“Morris” by Charlotte and Peter Fiell is a book in the Taschen Basic Art
series. It deals with William Morris (1834-1896), the famous British designer.
The book nicely complements the other book about Morris I reviewed earlier, “William
Morris: Artist, Craftsman, Pioneer” by Ormiston and Wells. Strictly speaking,
both books are introductory in character. The Taschen book shows Morris´ art in
context (as in showing the entire rooms or churches where he designed some of
the decorations), while Ormiston-Wells are more into showing the details of
Morris´ tapestries, wall-papers and so on.

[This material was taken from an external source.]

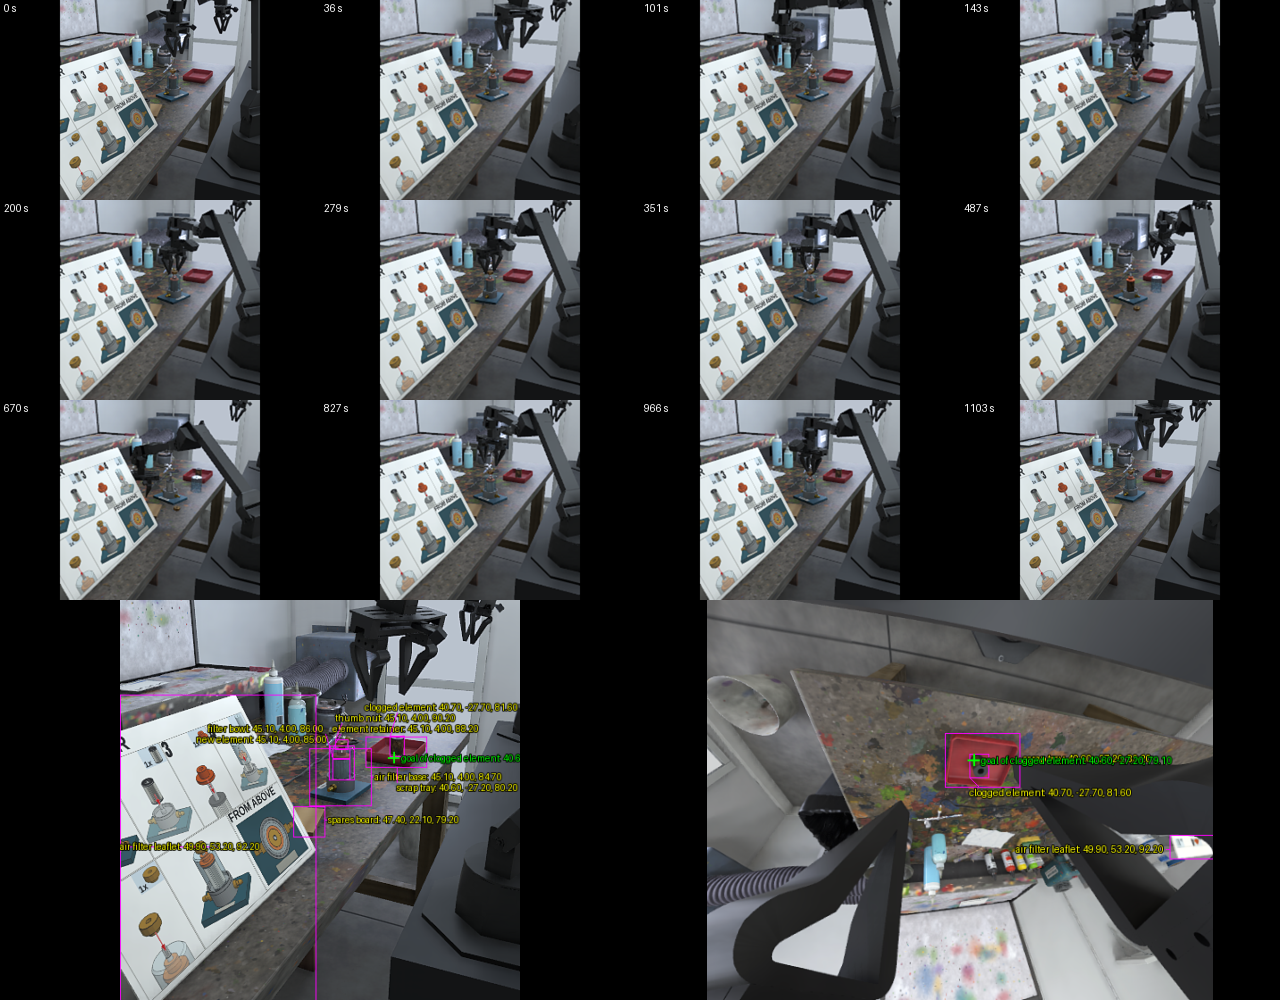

Morris was something of a paradox: a successful “capitalist” in
Victorian England with an upper middle class background who was simultaneously
a revolutionary socialist, an anti-modernist believer in a rural Utopia whose
artwork catered to the tastes of the bourgeois upper class, an elitist
craftsman who believed that art must be democratized and reach the broad
masses, etc.
Despite all this, there is nevertheless a continuity in Morris´
thinking, from his “conservative” period when he was influenced by Anglo-Catholicism
and John Ruskin to his socialist ditto, when he was originally an anarchist but
at the very end of his life seems to have come around to a more reformist
position. That continuity is the criticism of industrialism and capitalism, its
degradation of the laborer, and the utopian dream to liberate society from
alienation through the creation of true communities on a decentralized basis,
dominated by artisans and farmers.
I don´t think Morris ever developed a real political strategy for
accomplishing this, however, but that´s probably because it couldn´t be
accomplished in the first place. Social Democratic reform of capitalism, rather
than High Tory or anarchist dreams of everyone living in an idealized rural
commune, was the only way forward from the Victorian situation. Note also the
irony that Morris´ designs, and the medieval romance art of his associates in
the Pre-Raphaelite Brotherhood, has become almost emblematic of the Victorian
period they loved to hate!
I admit that I like some of Morris´ art, though.